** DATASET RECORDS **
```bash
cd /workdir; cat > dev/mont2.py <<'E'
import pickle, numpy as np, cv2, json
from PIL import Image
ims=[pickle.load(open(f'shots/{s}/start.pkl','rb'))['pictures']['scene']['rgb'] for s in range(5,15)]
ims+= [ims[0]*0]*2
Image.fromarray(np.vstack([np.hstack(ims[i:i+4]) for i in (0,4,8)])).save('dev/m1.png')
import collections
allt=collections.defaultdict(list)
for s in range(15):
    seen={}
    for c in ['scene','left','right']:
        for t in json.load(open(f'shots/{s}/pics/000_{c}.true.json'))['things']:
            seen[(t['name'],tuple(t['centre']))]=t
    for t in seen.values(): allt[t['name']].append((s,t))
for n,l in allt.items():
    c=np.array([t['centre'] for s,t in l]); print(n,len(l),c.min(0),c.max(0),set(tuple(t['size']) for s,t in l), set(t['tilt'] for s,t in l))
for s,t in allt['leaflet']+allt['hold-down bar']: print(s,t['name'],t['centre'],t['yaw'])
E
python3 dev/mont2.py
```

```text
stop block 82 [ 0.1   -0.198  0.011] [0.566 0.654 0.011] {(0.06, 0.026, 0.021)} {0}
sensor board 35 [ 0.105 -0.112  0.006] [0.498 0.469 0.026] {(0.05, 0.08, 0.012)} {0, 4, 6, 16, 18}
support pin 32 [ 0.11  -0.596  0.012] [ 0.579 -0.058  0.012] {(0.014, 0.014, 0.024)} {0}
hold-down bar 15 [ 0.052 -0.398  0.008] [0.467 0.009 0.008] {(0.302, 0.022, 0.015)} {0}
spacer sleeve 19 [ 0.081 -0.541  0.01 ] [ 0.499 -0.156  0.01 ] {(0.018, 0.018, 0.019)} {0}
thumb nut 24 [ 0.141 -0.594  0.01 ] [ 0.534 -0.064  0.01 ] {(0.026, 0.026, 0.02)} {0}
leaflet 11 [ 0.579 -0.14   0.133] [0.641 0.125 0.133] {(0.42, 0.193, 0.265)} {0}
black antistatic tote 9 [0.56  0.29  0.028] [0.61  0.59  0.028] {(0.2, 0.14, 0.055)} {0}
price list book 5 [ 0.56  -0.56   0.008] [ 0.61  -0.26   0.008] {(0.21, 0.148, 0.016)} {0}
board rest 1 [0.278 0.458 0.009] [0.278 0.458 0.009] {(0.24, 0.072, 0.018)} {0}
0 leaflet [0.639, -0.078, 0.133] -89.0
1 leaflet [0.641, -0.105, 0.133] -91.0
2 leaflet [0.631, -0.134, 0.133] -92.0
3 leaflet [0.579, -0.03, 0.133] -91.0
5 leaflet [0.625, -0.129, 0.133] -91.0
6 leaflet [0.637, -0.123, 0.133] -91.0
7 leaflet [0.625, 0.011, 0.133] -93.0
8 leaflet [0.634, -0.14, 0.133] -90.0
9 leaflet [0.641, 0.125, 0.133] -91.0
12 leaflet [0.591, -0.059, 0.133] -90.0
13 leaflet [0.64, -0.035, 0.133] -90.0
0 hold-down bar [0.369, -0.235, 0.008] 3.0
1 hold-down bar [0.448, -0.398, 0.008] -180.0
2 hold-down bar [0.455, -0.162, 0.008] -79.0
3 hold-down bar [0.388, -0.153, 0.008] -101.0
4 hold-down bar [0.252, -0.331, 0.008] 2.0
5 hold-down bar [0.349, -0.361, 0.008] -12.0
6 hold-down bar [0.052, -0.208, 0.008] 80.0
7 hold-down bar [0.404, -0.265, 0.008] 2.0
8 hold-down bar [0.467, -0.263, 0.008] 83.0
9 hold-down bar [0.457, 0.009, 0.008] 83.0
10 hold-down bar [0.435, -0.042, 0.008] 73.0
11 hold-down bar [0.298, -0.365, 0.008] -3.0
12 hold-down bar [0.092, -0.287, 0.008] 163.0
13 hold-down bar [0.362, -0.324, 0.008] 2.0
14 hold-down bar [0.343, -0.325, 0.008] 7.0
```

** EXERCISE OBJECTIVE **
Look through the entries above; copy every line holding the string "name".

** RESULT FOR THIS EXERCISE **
            seen[(t['name'],tuple(t['centre']))]=t
    for t in seen.values(): allt[t['name']].append((s,t))
for s,t in allt['leaflet']+allt['hold-down bar']: print(s,t['name'],t['centre'],t['yaw'])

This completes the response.